D’un point de vue méthodologique, le recours à des questions structurées a pu introduire un biais. L’intégration de réponses ouvertes en parallèle des méthodes qualitatives, comme l’analyse thématique, pourrait permettre d’explorer plus en profondeur le lien entre lombalgie et endométriose. De plus, des études de validation supplémentaires sont nécessaires pour évaluer la sensibilité et la spécificité des caractéristiques cliniques identifiées.
Messages à emporter
Les signes clés en faveur d’une endométriose dans les lombalgies
- Dysménorrhée sévère (douleur intense, absentéisme à l’école/au travail ou résistance aux antalgiques de première intention) — consensus le plus fort pour une orientation.
- Douleurs lombaires influencées par le cycle menstruel — un schéma cyclique peut évoquer une endométriose.
- Dyspareunie profonde (douleur pendant les rapports sexuels).
- Douleurs pelviennes chroniques localisées dans le bas-ventre.
- Des symptômes gastro-intestinaux tels que des ballonnements, de la constipation, de la diarrhée, des nausées ou des douleurs lors de la digestion.
- Antécédents familiaux chez des apparentés du premier degré (mère, sœur) d’endométriose.
- Autres sites de douleur concomitants — ils peuvent renforcer la suspicion, mais restent moins spécifiques.
Résultats de l’examen clinique
- Reproduction ou augmentation des lombalgies lors de la palpation abdominale (hypogastrique) — peut évoquer une participation viscérale.
Considérations pour une réévaluation
- Surveillez si le cycle menstruel déclenche ou aggrave les douleurs lombaires basses, en particulier lorsqu’elles s’accompagnent de symptômes ano-rectaux, urinaires ou sexuels.
Intégration clinique
- Incluez un dépistage des symptômes menstruels et pelviens dans les évaluations des lombalgies, même lorsque les patients présentent, en apparence, une douleur uniquement musculo-squelettique.

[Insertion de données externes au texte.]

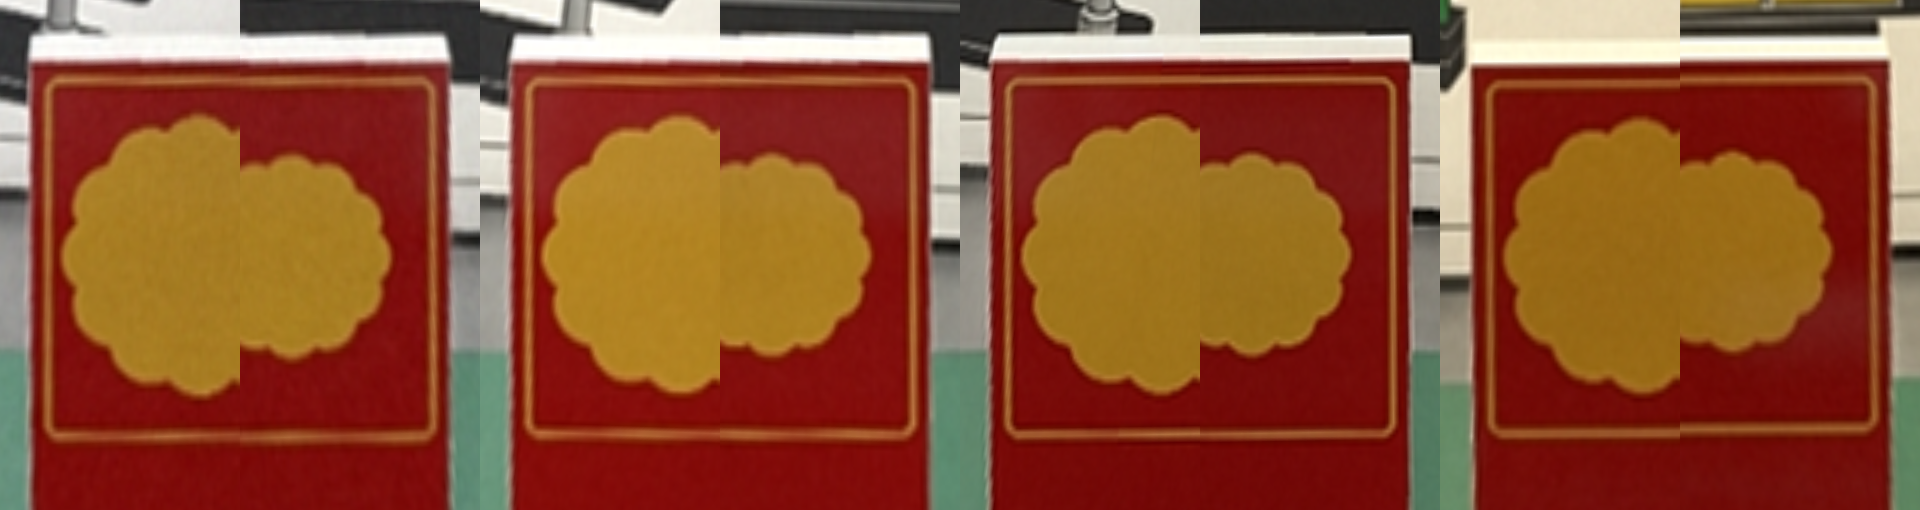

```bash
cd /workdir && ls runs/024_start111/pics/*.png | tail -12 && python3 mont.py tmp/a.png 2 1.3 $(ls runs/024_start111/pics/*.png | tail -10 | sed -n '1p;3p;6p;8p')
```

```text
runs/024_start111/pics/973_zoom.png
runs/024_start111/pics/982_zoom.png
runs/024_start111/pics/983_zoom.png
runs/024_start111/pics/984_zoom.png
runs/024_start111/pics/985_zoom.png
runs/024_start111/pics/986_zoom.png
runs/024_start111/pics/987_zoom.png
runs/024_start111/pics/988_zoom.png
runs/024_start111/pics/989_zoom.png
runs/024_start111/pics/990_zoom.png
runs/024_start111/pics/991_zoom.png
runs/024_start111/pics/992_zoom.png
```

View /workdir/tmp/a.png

- À savoir : une douleur projetée au niveau du bassin et une sensibilisation centrale peuvent contribuer à la lombalgie en cas d’endométriose.
Limites à garder à l’esprit
- La plupart des données sont basées sur le consensus d’experts entre physiothérapeutes français ; il est possible que les résultats ne soient pas généralisables à l’échelle mondiale.
- Des recherches de haute qualité sont nécessaires pour étudier plus en détail le lien entre la lombalgie et l’endométriose.